Yesterday the Greene Team went to Newsday and the Ducks game. Baseball has been my favorite pastime since I was about six years old, when my dad and I had our first catch, so I was really looking forward to the game. Also, I was excited to see my dad again who is a News Editor/Daytime Copy Chief at Newsday. I have been to Newsday many times and still enjoy the aura of the newsroom. The chattering, clicking, and typing is like music to my ears because I know these noises are making great newspapers, which is what I would like to do.

Lauren Harrison
Newsday reporter Lauren Harrison speaks to the Greene Team on Wednesday, July 23, 2014. Photo by Wasim Ahmad.
One of the speakers at Newsday had a great impact on me. Lauren Harrison is a reporter who spoke about how to begin your journalistic career and tips to speed up the process. She told the Greene Team how she got started with journalism — writing in a notepad when she saw something interesting or noteworthy. She has inspired me to make an effort in talking to journalism professionals as well as taking notes when I see something out of the ordinary.  I’d like to thank her for her inspiring words of wisdom.

Ducks Game
Ducks game by Laura Fallick.
After the fun and enlightening experience at Newsday, we went to the Ducks Game, an event that I have looked forward to since day one of this program. My group’s story idea is about America’s favorite pastime, baseball, and if it is alive and well. We decided to interview young children and get their view on this topic. This time, I was the photographer, which was thrilling. I took many pictures of baseball teams, boy scouts, and kids with quackers, foam fingers, and more. Seeing the children having such a great time and being so enthusiastic made me very happy. It looked like none of the kids had a worry in the world, something that is hard to see nowadays. The Ducks game not only helped me become a more experienced photographer, it made me see there are people in the world who can be so happy.

Studio B by Laura Fallick
Studio B by Laura Fallick
I haven’t forgotten about the beginning of yesterday. In the morning, we went to Studio B, the TV studio at SBU. This was another exciting experience I was looking forward to. There were many different jobs to do, and I completed almost all of them. My favorite job was in audio. Pushing different buttons and being in charge of the transitions on the news report was exhilarating.
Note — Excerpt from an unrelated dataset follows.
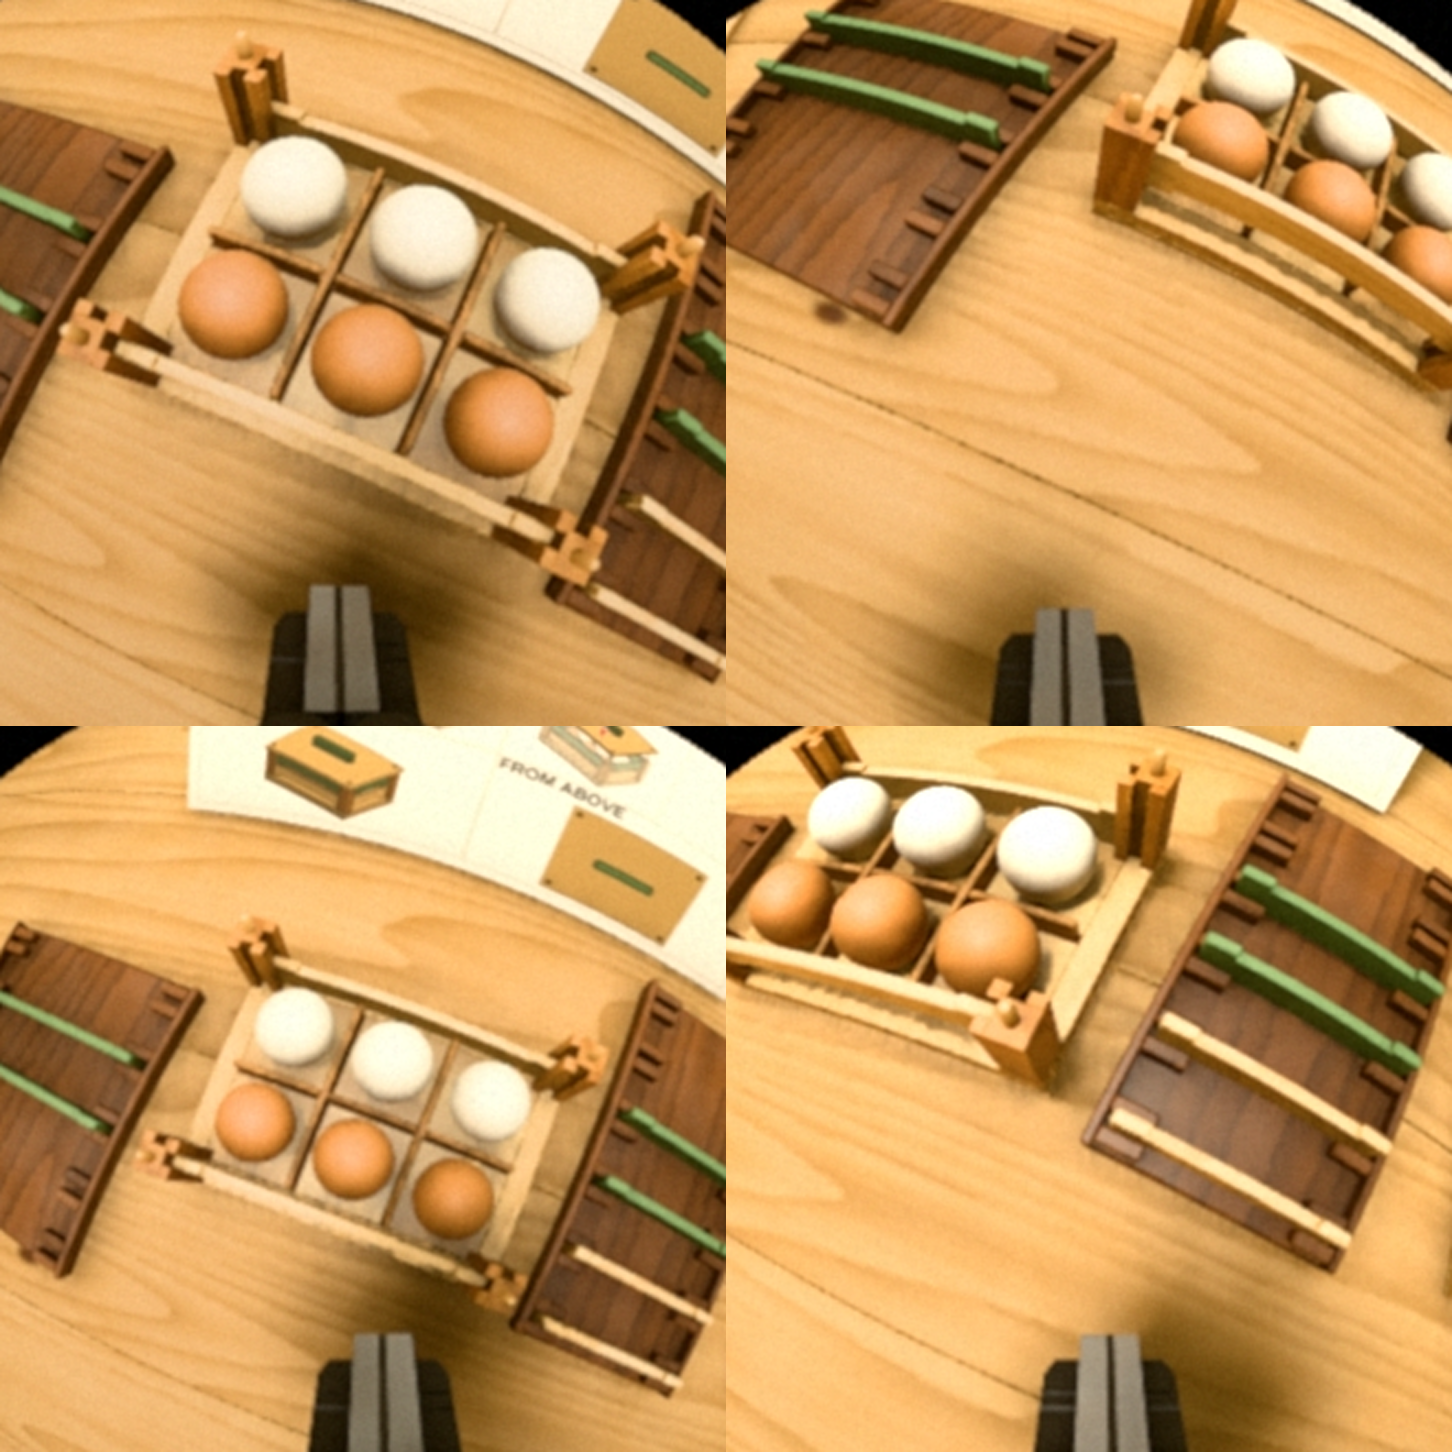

I had never experienced something like that before.  It may be something I would like to focus on later in my journalism career. An aspect I did not like was broadcasting and being the reporter. At first, I was excited to be on TV, something most people aspire to do. When I was told I had to improve an aspect of my physical appearance, I knew I would never want to be a broadcaster. I felt upset, even though I knew it was what everyone has to go through in the broadcasting process. My friend, too, was told her hair wasn’t on point and should’ve been neater for TV. I am glad I had that experience, though. I know what aspects of journalism I may or may not want to pursue.

Day four was full of fun and today is full of work, also fun but very challenging. I can’t wait.